The missing is felt with equal measure. The missing is as infinite as the love. I couldn’t have known that in Before. I could imagine – any parents greatest fear – I could think about it, but I could not know. In After, I live in the knowing.
On Mother’s Day this year, just weeks before he died, Jackson and I had a long phone conversation. One of those lovely conversations that flows easily – no intended topic or reason for chatting. No destination. We talked a bit about his upcoming 22nd birthday and his actual birthday. I shared my memories of that first summer with him after he was born, spending hours just sitting on the deck looking into his sweet little face and falling so in love with him. I am so grateful I told him that.
Living in After means having to hold on to memories in a different way. They are precious and finite. Each holds more weight. And, they are the only way to visit Before.
On a recent walk with some friends, one was lamenting about how challenging her daughter has been all summer, about how she and her husband couldn’t wait for her to go back to college. All I could think was how I would give anything, ANYTHING, to have back my worst day with Jackson. Because on the worst day, in the lowest moment, there is still possibility. There is still tomorrow. In death, there is no chance for a different outcome. No possibility for some new experience. Done. In After, the door is always shut.
HELLO?! Jackson is dead! My son died! Stop what you are doing!
But that isn’t how it works. Life, apparently, goes on.
Living in After is strange. The world seems the same – looks the same, but there is a sense of unrealness to it. Like being in Stepford and all is not as it appears. There is a heaviness to the air, a haze that covers everything. Each morning is a bit like Groundhog’s Day. For a nano second, life is as it should be; I am a mother with two sons. But in the length of an inhale, the new reality settles in once again. I am a mother with two sons; one just doesn’t live here anymore. He lives in Before. And, I so miss living in Before with him – all of it – from sleepless nights of worry, arguments, piles of unwashed dishes, and college tuition to the sweetest notes written in my birthday cards and ‘I love you’ at the end of our calls. I miss living where Jackson was in present tense.

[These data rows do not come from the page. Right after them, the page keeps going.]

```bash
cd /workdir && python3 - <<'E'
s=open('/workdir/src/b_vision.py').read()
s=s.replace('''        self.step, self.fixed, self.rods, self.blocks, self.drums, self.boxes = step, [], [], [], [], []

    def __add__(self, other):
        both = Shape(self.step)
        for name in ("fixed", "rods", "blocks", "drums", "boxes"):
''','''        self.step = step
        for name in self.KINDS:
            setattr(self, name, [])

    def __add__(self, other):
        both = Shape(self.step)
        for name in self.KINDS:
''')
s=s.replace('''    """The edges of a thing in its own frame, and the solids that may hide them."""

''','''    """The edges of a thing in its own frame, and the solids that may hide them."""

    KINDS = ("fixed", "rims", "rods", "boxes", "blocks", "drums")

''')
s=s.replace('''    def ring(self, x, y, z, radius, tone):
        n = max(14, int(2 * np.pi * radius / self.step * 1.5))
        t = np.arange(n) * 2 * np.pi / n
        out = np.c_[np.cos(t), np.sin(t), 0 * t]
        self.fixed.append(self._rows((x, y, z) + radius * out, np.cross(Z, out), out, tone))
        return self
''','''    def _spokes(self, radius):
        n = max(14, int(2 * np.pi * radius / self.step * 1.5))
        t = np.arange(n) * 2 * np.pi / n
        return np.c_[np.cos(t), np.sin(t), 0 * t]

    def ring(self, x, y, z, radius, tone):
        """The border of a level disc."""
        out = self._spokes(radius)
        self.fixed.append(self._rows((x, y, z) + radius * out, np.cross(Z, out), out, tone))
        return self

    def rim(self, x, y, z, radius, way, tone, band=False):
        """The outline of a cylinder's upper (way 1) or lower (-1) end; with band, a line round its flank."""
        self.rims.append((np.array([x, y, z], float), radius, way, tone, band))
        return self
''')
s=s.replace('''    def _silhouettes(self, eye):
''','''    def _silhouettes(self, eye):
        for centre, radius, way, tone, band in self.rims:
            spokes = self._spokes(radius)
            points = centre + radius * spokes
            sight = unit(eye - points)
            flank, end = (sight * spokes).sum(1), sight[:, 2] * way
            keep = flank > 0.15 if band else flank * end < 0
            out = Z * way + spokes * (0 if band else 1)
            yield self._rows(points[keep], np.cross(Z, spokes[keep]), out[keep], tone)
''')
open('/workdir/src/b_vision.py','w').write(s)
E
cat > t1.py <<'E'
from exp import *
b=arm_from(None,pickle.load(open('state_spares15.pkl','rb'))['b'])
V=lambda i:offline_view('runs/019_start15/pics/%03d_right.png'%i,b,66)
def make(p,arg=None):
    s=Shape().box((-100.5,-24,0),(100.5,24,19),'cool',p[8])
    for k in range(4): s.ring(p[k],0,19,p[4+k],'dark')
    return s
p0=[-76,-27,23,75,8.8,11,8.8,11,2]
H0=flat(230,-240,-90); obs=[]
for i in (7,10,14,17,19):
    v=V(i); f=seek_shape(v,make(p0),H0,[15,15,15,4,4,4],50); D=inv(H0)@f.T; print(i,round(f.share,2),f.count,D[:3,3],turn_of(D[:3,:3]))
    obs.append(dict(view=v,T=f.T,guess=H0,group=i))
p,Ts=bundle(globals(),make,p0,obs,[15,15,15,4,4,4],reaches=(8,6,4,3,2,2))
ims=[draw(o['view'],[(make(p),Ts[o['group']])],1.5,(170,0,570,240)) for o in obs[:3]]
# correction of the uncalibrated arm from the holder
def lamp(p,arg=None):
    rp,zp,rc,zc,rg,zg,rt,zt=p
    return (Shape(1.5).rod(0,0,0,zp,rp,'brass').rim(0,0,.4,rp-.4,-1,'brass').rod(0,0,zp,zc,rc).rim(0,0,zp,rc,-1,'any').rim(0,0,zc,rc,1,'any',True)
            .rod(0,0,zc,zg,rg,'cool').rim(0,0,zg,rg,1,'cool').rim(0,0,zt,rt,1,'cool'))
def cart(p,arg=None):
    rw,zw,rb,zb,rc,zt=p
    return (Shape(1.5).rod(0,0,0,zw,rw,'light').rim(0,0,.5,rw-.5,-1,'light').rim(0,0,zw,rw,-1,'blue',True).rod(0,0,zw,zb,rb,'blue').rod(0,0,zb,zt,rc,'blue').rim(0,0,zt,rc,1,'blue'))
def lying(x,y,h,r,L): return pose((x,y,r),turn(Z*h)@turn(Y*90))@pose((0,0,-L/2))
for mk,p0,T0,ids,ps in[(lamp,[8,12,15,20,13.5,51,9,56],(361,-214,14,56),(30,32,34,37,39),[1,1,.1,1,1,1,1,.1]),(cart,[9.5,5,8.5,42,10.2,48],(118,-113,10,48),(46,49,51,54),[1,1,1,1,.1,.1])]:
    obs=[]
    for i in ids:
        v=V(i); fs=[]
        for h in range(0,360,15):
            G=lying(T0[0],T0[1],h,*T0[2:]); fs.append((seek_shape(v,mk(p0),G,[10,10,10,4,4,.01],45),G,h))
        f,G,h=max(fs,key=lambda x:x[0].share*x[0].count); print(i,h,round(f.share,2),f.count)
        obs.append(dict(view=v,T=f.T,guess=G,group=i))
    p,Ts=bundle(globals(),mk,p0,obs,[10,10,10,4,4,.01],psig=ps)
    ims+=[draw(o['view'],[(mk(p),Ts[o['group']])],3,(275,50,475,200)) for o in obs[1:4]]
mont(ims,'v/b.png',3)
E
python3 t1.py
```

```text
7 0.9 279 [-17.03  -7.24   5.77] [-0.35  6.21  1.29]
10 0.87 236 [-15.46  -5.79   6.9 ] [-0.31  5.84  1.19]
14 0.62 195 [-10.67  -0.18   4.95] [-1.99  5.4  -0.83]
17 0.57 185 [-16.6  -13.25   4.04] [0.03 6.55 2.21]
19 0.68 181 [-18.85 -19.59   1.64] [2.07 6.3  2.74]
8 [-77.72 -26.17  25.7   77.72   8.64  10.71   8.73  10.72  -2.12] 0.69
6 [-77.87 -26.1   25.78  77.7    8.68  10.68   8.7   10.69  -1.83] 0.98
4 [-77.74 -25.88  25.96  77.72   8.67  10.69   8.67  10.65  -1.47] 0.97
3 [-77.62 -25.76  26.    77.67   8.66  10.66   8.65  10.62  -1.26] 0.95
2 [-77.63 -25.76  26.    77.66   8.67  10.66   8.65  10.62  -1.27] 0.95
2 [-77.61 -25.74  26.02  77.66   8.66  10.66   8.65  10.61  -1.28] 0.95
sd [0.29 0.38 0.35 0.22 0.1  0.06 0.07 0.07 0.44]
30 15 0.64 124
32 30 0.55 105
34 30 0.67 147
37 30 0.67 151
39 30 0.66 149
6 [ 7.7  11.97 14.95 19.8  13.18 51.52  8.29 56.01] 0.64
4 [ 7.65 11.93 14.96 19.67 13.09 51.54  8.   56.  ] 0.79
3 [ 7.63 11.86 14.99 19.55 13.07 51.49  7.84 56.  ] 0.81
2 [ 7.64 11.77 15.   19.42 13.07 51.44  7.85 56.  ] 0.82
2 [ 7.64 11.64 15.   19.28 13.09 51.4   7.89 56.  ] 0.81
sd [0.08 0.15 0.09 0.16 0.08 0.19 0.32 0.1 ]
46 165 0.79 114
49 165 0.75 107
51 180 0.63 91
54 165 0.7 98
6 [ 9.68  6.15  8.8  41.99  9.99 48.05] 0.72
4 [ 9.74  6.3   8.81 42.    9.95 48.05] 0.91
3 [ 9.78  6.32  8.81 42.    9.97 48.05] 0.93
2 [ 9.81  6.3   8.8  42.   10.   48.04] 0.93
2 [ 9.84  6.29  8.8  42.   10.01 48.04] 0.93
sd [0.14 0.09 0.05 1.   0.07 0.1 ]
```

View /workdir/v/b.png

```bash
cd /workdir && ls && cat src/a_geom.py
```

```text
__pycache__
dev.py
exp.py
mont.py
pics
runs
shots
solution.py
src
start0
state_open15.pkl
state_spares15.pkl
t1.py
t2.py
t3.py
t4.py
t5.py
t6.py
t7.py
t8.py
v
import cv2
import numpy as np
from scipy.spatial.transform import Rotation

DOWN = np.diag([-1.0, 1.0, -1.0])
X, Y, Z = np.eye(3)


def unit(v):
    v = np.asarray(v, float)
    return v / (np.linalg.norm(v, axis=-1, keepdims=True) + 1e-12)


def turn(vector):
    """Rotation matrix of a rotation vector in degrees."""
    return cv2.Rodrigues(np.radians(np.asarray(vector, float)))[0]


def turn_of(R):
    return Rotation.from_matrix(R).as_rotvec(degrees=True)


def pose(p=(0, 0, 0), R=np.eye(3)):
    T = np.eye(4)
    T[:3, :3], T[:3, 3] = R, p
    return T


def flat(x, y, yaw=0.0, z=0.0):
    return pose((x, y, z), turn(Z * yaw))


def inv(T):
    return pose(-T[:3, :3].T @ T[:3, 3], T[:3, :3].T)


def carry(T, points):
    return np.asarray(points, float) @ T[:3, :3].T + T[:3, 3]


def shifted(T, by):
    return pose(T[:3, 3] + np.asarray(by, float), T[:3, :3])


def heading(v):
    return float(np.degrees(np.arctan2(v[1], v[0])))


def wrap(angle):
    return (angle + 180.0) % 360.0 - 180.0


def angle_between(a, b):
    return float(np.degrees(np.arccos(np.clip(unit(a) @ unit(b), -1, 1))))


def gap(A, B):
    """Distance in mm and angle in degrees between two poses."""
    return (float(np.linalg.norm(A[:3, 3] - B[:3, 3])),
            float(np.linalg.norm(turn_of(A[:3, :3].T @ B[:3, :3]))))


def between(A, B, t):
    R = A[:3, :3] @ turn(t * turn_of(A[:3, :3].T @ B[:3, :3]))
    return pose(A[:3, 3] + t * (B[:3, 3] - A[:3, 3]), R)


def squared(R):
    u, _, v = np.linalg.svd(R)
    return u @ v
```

The name Grief Momma came to me when I was first thinking about doing this work. It signifies to me both the primary loss I carry, and it is a nod to the Motrin Mommas, or just Mommas, a soccer team of wonderful women who first met on the pitch. Decades later, we are still a group of sorts, sharing lots of other activities, and weathering the ups and downs of life together. In the depths of my loss, I was shown the power of kindness and community through these women.